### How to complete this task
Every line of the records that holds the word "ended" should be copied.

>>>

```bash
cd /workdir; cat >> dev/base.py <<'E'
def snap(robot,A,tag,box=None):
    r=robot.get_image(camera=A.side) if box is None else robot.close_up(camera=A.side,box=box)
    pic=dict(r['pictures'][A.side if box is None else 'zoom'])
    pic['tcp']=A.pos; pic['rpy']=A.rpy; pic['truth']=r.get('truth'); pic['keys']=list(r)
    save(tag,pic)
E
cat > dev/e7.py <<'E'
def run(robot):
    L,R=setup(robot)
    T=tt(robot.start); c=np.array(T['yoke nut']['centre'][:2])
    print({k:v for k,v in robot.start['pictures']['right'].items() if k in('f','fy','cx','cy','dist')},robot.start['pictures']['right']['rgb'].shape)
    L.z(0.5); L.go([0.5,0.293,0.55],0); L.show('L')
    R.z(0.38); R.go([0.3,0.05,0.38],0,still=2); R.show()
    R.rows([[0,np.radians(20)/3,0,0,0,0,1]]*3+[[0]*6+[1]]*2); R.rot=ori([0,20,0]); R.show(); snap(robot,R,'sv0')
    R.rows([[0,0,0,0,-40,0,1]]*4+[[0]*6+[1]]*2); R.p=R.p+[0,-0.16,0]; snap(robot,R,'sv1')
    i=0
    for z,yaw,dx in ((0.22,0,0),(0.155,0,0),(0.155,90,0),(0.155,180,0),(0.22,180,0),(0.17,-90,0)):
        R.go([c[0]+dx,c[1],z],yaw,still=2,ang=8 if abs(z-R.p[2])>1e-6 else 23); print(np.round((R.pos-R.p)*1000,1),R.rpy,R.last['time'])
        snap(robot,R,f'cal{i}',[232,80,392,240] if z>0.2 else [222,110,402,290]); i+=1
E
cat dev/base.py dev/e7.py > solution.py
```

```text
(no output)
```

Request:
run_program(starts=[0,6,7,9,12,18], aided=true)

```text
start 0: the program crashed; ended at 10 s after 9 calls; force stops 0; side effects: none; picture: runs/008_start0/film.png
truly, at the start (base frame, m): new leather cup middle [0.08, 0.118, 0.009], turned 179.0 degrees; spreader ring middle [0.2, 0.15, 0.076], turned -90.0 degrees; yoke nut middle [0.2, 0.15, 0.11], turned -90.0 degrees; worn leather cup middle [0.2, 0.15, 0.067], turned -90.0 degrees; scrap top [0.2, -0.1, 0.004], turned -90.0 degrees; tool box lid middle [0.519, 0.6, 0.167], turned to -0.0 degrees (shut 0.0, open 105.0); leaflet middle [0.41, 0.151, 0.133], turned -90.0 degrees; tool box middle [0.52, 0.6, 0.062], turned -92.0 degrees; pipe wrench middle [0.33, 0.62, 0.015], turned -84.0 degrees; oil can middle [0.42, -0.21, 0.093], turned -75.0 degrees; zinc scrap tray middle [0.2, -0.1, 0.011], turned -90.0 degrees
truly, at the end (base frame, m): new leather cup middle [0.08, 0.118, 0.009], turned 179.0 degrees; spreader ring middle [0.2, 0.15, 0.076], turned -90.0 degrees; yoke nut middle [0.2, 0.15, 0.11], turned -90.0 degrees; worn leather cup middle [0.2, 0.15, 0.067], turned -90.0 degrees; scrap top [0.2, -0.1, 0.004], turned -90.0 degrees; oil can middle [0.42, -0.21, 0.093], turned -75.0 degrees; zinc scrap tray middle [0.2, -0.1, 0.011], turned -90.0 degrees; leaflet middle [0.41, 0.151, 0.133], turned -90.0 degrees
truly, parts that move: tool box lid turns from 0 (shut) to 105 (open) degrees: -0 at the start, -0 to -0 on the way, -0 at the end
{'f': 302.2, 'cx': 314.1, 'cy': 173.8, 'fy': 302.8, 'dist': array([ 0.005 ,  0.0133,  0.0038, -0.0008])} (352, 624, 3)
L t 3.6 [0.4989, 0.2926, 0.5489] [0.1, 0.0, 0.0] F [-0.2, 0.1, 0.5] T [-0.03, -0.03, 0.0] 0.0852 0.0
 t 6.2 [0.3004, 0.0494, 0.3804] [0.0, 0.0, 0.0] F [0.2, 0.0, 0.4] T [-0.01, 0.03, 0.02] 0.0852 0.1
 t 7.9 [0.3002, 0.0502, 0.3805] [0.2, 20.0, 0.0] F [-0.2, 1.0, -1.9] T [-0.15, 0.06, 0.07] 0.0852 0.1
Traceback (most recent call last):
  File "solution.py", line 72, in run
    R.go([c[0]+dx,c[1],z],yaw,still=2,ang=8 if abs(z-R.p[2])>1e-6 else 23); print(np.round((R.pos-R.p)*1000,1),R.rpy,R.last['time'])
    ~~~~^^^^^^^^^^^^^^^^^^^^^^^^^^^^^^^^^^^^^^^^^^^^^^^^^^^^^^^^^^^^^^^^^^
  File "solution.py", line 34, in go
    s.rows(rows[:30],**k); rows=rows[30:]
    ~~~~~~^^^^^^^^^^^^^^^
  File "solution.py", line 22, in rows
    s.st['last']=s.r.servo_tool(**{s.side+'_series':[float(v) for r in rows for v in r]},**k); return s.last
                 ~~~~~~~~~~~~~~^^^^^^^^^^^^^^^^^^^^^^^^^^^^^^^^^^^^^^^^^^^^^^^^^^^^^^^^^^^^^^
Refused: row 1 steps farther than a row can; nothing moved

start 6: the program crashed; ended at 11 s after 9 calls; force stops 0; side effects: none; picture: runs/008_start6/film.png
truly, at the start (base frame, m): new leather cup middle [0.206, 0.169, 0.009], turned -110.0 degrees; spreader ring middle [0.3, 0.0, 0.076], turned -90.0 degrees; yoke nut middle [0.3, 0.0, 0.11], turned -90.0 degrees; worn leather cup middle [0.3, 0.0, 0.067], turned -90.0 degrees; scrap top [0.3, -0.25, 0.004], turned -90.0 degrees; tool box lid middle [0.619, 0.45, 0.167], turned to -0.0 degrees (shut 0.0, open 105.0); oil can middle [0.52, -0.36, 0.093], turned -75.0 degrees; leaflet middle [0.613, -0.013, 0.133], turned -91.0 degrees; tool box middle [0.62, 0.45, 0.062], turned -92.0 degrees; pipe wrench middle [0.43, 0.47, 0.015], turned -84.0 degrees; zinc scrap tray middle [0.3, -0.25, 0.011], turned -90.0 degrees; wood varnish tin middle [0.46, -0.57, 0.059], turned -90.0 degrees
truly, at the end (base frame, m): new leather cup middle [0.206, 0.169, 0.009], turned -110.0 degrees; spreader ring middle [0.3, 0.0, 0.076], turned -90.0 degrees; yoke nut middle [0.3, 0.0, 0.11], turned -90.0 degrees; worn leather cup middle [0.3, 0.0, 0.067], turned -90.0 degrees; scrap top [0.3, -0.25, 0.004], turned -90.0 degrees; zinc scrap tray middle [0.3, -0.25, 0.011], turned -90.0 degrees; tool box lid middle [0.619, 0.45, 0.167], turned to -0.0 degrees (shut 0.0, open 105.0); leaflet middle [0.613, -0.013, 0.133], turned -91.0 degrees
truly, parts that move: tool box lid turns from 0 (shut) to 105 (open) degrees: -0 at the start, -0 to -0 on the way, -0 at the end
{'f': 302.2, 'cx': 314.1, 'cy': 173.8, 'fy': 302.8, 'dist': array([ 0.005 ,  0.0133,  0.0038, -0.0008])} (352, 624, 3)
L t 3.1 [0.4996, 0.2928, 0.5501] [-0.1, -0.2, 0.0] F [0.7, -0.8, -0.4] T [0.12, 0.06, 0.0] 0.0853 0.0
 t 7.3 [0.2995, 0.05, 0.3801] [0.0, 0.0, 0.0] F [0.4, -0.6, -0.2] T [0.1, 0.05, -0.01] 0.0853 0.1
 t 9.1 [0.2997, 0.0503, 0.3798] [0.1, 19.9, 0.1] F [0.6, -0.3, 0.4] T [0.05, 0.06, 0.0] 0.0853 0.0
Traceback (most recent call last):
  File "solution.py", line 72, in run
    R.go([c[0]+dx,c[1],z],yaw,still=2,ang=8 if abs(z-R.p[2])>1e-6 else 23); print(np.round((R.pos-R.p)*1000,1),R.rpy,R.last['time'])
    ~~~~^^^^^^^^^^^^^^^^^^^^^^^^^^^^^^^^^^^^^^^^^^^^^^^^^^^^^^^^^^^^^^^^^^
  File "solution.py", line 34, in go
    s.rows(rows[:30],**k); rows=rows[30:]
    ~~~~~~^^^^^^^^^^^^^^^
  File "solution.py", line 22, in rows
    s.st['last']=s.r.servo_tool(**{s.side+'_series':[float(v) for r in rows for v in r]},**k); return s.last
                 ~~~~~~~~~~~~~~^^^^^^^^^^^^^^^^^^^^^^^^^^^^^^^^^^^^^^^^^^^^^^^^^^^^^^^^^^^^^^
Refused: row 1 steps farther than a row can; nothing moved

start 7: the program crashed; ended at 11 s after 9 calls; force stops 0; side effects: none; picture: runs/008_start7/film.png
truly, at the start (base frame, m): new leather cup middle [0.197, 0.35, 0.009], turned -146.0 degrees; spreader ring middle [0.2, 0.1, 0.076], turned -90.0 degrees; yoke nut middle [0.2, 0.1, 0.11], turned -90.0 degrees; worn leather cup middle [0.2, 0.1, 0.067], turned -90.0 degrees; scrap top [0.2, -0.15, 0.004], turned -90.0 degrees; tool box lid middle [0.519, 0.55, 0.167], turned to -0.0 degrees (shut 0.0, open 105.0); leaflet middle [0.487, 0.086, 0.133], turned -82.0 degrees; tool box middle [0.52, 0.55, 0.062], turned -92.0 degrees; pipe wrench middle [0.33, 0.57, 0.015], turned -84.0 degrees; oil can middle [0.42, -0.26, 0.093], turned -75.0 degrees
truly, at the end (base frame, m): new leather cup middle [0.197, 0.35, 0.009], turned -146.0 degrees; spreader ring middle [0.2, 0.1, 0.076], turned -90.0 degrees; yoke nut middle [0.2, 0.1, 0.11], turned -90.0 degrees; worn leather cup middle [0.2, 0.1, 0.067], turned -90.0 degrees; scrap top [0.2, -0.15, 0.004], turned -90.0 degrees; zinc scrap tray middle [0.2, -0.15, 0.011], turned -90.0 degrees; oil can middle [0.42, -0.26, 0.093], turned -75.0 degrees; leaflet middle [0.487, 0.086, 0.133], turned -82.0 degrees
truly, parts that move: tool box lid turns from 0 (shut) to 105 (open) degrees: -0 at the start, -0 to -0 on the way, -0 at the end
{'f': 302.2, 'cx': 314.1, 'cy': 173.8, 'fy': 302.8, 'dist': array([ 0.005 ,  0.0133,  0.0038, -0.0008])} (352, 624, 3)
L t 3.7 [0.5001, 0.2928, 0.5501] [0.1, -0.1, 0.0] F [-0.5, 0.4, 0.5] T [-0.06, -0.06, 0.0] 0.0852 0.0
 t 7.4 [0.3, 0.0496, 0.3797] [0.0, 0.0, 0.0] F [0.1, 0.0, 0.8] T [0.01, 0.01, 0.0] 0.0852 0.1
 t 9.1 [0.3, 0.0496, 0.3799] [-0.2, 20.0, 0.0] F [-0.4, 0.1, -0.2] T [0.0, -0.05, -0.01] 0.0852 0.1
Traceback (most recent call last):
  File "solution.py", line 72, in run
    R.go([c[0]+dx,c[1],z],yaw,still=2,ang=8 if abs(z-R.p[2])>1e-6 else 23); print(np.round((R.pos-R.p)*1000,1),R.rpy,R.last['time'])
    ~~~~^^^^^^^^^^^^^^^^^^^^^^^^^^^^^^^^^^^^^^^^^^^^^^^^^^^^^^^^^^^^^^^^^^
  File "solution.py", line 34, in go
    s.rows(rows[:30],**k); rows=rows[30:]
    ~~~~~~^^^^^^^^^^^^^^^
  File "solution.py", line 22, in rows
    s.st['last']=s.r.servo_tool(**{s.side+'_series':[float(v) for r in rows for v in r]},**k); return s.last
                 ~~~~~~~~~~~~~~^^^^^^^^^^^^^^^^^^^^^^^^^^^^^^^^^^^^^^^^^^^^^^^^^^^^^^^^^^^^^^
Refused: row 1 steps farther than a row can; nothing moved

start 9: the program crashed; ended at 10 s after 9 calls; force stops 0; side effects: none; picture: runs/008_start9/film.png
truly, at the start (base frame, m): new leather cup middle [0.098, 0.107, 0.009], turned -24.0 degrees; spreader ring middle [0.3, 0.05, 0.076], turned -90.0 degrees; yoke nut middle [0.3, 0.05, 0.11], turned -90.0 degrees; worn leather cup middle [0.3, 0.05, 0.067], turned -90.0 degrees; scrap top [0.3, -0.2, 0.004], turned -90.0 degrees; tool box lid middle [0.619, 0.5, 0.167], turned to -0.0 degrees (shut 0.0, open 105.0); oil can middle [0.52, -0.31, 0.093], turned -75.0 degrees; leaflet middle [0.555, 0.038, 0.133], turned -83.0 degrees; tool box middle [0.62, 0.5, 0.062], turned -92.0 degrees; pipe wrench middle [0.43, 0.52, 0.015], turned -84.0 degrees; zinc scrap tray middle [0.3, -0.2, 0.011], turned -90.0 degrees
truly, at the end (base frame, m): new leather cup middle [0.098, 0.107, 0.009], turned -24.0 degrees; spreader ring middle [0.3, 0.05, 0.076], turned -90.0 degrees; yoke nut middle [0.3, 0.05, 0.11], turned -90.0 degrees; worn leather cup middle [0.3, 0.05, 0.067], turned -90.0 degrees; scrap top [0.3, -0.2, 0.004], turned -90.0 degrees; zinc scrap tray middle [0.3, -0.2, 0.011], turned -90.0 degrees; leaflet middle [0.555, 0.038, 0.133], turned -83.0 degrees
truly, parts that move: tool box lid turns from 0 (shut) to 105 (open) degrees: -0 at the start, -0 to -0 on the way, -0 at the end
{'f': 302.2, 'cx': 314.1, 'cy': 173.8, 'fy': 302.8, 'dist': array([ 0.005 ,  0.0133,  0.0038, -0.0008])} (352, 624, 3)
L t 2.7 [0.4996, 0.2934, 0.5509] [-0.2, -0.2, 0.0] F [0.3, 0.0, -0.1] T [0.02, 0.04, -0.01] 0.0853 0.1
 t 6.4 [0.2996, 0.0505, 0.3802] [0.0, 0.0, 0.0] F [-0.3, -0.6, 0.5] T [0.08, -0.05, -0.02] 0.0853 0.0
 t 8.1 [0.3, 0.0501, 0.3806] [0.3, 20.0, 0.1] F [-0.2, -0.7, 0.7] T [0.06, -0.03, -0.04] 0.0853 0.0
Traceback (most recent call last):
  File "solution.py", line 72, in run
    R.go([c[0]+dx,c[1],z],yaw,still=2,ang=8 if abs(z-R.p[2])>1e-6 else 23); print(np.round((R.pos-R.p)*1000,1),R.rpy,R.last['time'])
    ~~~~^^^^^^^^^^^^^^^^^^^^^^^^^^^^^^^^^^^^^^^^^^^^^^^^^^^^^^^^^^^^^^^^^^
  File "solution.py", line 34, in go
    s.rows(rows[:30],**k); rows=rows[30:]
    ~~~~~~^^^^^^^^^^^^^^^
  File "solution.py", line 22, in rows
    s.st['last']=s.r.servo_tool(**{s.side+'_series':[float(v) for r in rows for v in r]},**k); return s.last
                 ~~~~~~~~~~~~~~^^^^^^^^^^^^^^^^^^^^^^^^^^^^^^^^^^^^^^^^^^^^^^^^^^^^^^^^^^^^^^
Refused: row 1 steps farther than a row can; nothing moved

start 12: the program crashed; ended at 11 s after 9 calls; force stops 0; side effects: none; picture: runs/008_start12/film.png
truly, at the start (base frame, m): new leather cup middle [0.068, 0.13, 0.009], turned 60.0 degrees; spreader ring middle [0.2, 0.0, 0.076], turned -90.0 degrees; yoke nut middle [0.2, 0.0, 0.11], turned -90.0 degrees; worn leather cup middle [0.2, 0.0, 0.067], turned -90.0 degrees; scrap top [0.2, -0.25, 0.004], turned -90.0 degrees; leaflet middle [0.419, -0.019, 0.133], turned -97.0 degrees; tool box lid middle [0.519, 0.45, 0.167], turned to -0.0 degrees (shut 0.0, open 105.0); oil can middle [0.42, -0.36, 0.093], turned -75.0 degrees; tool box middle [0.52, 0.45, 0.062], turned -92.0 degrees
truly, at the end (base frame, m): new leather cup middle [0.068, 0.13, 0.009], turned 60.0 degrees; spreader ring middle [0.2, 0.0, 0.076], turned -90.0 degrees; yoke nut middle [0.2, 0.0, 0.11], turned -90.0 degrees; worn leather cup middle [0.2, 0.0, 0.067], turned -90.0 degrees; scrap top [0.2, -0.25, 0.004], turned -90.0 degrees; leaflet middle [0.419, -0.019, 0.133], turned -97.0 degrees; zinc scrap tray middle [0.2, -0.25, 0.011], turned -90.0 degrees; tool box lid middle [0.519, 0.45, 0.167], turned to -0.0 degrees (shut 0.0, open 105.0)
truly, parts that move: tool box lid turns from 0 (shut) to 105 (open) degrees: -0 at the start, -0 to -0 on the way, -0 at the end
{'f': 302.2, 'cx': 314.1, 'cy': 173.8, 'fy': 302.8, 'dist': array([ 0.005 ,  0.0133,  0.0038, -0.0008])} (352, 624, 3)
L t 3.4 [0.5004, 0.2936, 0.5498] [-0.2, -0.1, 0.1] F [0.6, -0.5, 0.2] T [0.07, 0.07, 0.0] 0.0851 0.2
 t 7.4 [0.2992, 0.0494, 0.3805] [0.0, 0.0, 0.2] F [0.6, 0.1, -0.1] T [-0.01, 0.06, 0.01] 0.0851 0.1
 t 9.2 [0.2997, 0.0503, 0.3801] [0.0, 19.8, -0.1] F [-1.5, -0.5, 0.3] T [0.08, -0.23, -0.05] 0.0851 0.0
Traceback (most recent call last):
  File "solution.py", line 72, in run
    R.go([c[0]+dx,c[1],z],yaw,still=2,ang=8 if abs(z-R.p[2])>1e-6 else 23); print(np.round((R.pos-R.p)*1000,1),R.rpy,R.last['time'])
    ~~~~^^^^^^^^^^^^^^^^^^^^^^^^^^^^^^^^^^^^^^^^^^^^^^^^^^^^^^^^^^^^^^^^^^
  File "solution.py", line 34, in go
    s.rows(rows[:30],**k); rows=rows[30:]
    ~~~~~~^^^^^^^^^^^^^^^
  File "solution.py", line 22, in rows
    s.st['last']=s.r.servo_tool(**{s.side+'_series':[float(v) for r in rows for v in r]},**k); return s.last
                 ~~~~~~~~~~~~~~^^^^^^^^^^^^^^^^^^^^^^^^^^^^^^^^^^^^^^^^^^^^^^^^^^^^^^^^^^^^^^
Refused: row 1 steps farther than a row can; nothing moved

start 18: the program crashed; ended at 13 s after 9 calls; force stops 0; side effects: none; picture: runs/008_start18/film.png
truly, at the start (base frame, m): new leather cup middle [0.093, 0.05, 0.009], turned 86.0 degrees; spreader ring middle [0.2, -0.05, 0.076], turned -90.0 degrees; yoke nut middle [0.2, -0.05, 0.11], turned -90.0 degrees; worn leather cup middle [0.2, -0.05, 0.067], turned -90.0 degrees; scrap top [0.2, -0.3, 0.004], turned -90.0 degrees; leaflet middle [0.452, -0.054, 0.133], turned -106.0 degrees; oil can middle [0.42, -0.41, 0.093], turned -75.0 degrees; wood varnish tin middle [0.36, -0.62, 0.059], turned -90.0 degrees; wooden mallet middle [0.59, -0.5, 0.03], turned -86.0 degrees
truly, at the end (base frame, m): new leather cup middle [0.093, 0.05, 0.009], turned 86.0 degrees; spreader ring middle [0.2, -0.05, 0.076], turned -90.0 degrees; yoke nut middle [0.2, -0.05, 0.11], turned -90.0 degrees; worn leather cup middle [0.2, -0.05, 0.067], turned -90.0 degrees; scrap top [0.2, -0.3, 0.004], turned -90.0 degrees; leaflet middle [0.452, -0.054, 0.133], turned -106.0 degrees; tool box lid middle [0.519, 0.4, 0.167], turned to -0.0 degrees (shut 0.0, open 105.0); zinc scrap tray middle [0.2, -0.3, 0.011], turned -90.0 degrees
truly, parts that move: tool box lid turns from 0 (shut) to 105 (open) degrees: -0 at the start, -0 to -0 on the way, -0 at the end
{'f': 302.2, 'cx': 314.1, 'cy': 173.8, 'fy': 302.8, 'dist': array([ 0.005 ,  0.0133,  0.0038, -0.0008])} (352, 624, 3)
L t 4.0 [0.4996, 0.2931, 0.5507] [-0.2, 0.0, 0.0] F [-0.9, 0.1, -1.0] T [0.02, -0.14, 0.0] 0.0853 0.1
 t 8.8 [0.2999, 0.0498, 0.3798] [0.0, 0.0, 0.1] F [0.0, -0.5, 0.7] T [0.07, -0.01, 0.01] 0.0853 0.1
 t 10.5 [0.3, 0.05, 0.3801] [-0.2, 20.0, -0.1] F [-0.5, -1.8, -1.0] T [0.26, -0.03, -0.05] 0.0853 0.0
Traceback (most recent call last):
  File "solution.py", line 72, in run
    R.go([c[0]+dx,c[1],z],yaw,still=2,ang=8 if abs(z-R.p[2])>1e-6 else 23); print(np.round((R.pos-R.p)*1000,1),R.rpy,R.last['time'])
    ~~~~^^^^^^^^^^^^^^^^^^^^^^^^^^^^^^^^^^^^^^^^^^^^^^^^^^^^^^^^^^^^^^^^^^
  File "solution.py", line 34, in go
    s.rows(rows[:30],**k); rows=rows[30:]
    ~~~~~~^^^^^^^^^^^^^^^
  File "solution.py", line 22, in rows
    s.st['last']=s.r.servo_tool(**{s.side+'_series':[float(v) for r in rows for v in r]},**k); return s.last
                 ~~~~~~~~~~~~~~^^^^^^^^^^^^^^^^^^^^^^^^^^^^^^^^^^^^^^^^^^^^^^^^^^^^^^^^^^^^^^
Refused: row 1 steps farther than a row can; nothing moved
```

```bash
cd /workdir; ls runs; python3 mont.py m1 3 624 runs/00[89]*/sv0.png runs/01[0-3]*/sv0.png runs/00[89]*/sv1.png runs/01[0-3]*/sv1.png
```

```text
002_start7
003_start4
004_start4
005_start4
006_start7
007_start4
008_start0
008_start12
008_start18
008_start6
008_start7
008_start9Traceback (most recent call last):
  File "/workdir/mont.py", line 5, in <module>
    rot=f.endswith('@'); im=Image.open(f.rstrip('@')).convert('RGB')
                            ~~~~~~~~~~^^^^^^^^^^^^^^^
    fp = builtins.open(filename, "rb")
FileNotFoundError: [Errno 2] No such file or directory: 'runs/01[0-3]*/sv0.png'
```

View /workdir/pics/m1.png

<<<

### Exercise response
start 0: the program crashed; ended at 10 s after 9 calls; force stops 0; side effects: none; picture: runs/008_start0/film.png
start 6: the program crashed; ended at 11 s after 9 calls; force stops 0; side effects: none; picture: runs/008_start6/film.png
start 7: the program crashed; ended at 11 s after 9 calls; force stops 0; side effects: none; picture: runs/008_start7/film.png
start 9: the program crashed; ended at 10 s after 9 calls; force stops 0; side effects: none; picture: runs/008_start9/film.png
start 12: the program crashed; ended at 11 s after 9 calls; force stops 0; side effects: none; picture: runs/008_start12/film.png
start 18: the program crashed; ended at 13 s after 9 calls; force stops 0; side effects: none; picture: runs/008_start18/film.png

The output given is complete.